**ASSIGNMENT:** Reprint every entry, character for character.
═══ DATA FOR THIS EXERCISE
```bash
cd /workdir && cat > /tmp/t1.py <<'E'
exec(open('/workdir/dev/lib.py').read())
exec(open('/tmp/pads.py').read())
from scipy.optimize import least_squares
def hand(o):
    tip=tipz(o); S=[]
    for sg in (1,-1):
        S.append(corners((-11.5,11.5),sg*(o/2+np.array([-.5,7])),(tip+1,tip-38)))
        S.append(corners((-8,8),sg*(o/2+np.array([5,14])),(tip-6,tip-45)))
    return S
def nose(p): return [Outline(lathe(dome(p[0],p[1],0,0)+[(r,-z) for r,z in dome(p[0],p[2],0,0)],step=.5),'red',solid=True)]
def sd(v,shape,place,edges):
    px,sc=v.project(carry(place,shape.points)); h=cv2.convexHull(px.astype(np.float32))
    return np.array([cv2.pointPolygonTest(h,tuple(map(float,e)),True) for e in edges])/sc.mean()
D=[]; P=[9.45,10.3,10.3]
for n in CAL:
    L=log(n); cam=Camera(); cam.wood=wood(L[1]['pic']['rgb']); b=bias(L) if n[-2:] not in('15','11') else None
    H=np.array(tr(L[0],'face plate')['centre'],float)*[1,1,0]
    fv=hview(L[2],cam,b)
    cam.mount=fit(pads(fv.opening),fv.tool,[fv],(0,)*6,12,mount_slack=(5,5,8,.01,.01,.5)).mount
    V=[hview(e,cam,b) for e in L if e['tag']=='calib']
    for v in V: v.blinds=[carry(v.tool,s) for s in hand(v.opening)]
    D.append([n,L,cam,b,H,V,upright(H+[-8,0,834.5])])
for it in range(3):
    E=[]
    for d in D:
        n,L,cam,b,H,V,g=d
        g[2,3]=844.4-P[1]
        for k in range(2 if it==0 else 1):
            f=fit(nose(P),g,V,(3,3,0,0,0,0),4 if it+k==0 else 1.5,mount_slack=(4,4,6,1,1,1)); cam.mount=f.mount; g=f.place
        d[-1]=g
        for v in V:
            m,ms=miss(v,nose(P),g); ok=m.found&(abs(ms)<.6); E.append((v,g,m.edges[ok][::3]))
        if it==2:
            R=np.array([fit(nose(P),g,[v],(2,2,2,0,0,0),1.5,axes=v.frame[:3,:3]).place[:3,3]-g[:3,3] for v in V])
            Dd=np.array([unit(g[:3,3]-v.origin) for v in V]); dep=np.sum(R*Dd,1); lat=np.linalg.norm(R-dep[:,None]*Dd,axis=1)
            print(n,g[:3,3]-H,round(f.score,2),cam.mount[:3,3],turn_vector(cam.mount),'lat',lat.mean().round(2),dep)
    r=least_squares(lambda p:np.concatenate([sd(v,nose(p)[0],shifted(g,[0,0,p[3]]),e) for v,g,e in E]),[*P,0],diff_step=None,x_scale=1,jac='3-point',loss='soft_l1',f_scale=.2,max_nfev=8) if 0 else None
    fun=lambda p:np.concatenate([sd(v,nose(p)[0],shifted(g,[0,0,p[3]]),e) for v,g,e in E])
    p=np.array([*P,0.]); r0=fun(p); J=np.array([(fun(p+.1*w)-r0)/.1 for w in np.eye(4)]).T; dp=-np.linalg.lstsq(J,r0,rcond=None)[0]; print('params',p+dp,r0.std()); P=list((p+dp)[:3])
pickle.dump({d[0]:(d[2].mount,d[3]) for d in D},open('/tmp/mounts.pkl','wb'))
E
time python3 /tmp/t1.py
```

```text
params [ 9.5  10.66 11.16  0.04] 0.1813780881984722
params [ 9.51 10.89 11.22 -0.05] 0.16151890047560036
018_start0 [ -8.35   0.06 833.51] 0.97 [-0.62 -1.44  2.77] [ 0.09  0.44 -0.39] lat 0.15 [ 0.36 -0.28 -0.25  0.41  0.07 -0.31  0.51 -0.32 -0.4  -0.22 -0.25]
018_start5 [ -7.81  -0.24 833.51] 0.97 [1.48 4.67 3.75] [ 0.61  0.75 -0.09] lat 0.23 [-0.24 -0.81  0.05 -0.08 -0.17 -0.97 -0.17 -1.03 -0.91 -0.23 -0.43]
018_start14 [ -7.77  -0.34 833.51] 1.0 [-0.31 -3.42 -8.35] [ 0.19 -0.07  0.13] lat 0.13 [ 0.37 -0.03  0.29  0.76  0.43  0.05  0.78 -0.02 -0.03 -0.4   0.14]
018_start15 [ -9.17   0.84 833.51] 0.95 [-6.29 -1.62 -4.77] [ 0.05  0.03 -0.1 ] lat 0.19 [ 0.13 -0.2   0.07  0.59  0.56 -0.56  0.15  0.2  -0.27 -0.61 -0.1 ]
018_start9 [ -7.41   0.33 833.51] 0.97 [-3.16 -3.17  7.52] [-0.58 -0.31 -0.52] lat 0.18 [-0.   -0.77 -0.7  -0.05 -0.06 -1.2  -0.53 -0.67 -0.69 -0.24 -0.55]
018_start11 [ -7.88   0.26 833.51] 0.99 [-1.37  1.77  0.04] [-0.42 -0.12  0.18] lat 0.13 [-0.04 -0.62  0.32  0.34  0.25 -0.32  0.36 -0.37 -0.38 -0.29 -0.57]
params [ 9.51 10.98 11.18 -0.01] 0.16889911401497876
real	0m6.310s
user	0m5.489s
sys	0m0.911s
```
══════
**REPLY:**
```bash
cd /workdir && cat > /tmp/t1.py <<'E'
exec(open('/workdir/dev/lib.py').read())
exec(open('/tmp/pads.py').read())
from scipy.optimize import least_squares
def hand(o):
    tip=tipz(o); S=[]
    for sg in (1,-1):
        S.append(corners((-11.5,11.5),sg*(o/2+np.array([-.5,7])),(tip+1,tip-38)))
        S.append(corners((-8,8),sg*(o/2+np.array([5,14])),(tip-6,tip-45)))
    return S
def nose(p): return [Outline(lathe(dome(p[0],p[1],0,0)+[(r,-z) for r,z in dome(p[0],p[2],0,0)],step=.5),'red',solid=True)]
def sd(v,shape,place,edges):
    px,sc=v.project(carry(place,shape.points)); h=cv2.convexHull(px.astype(np.float32))
    return np.array([cv2.pointPolygonTest(h,tuple(map(float,e)),True) for e in edges])/sc.mean()
D=[]; P=[9.45,10.3,10.3]
for n in CAL:
    L=log(n); cam=Camera(); cam.wood=wood(L[1]['pic']['rgb']); b=bias(L) if n[-2:] not in('15','11') else None
    H=np.array(tr(L[0],'face plate')['centre'],float)*[1,1,0]
    fv=hview(L[2],cam,b)
    cam.mount=fit(pads(fv.opening),fv.tool,[fv],(0,)*6,12,mount_slack=(5,5,8,.01,.01,.5)).mount
    V=[hview(e,cam,b) for e in L if e['tag']=='calib']
    for v in V: v.blinds=[carry(v.tool,s) for s in hand(v.opening)]
    D.append([n,L,cam,b,H,V,upright(H+[-8,0,834.5])])
for it in range(3):
    E=[]
    for d in D:
        n,L,cam,b,H,V,g=d
        g[2,3]=844.4-P[1]
        for k in range(2 if it==0 else 1):
            f=fit(nose(P),g,V,(3,3,0,0,0,0),4 if it+k==0 else 1.5,mount_slack=(4,4,6,1,1,1)); cam.mount=f.mount; g=f.place
        d[-1]=g
        for v in V:
            m,ms=miss(v,nose(P),g); ok=m.found&(abs(ms)<.6); E.append((v,g,m.edges[ok][::3]))
        if it==2:
            R=np.array([fit(nose(P),g,[v],(2,2,2,0,0,0),1.5,axes=v.frame[:3,:3]).place[:3,3]-g[:3,3] for v in V])
            Dd=np.array([unit(g[:3,3]-v.origin) for v in V]); dep=np.sum(R*Dd,1); lat=np.linalg.norm(R-dep[:,None]*Dd,axis=1)
            print(n,g[:3,3]-H,round(f.score,2),cam.mount[:3,3],turn_vector(cam.mount),'lat',lat.mean().round(2),dep)
    r=least_squares(lambda p:np.concatenate([sd(v,nose(p)[0],shifted(g,[0,0,p[3]]),e) for v,g,e in E]),[*P,0],diff_step=None,x_scale=1,jac='3-point',loss='soft_l1',f_scale=.2,max_nfev=8) if 0 else None
    fun=lambda p:np.concatenate([sd(v,nose(p)[0],shifted(g,[0,0,p[3]]),e) for v,g,e in E])
    p=np.array([*P,0.]); r0=fun(p); J=np.array([(fun(p+.1*w)-r0)/.1 for w in np.eye(4)]).T; dp=-np.linalg.lstsq(J,r0,rcond=None)[0]; print('params',p+dp,r0.std()); P=list((p+dp)[:3])
pickle.dump({d[0]:(d[2].mount,d[3]) for d in D},open('/tmp/mounts.pkl','wb'))
E
time python3 /tmp/t1.py
```

```text
params [ 9.5  10.66 11.16  0.04] 0.1813780881984722
params [ 9.51 10.89 11.22 -0.05] 0.16151890047560036
018_start0 [ -8.35   0.06 833.51] 0.97 [-0.62 -1.44  2.77] [ 0.09  0.44 -0.39] lat 0.15 [ 0.36 -0.28 -0.25  0.41  0.07 -0.31  0.51 -0.32 -0.4  -0.22 -0.25]
018_start5 [ -7.81  -0.24 833.51] 0.97 [1.48 4.67 3.75] [ 0.61  0.75 -0.09] lat 0.23 [-0.24 -0.81  0.05 -0.08 -0.17 -0.97 -0.17 -1.03 -0.91 -0.23 -0.43]
018_start14 [ -7.77  -0.34 833.51] 1.0 [-0.31 -3.42 -8.35] [ 0.19 -0.07  0.13] lat 0.13 [ 0.37 -0.03  0.29  0.76  0.43  0.05  0.78 -0.02 -0.03 -0.4   0.14]
018_start15 [ -9.17   0.84 833.51] 0.95 [-6.29 -1.62 -4.77] [ 0.05  0.03 -0.1 ] lat 0.19 [ 0.13 -0.2   0.07  0.59  0.56 -0.56  0.15  0.2  -0.27 -0.61 -0.1 ]
018_start9 [ -7.41   0.33 833.51] 0.97 [-3.16 -3.17  7.52] [-0.58 -0.31 -0.52] lat 0.18 [-0.   -0.77 -0.7  -0.05 -0.06 -1.2  -0.53 -0.67 -0.69 -0.24 -0.55]
018_start11 [ -7.88   0.26 833.51] 0.99 [-1.37  1.77  0.04] [-0.42 -0.12  0.18] lat 0.13 [-0.04 -0.62  0.32  0.34  0.25 -0.32  0.36 -0.37 -0.38 -0.29 -0.57]
params [ 9.51 10.98 11.18 -0.01] 0.16889911401497876
real	0m6.310s
user	0m5.489s
sys	0m0.911s
```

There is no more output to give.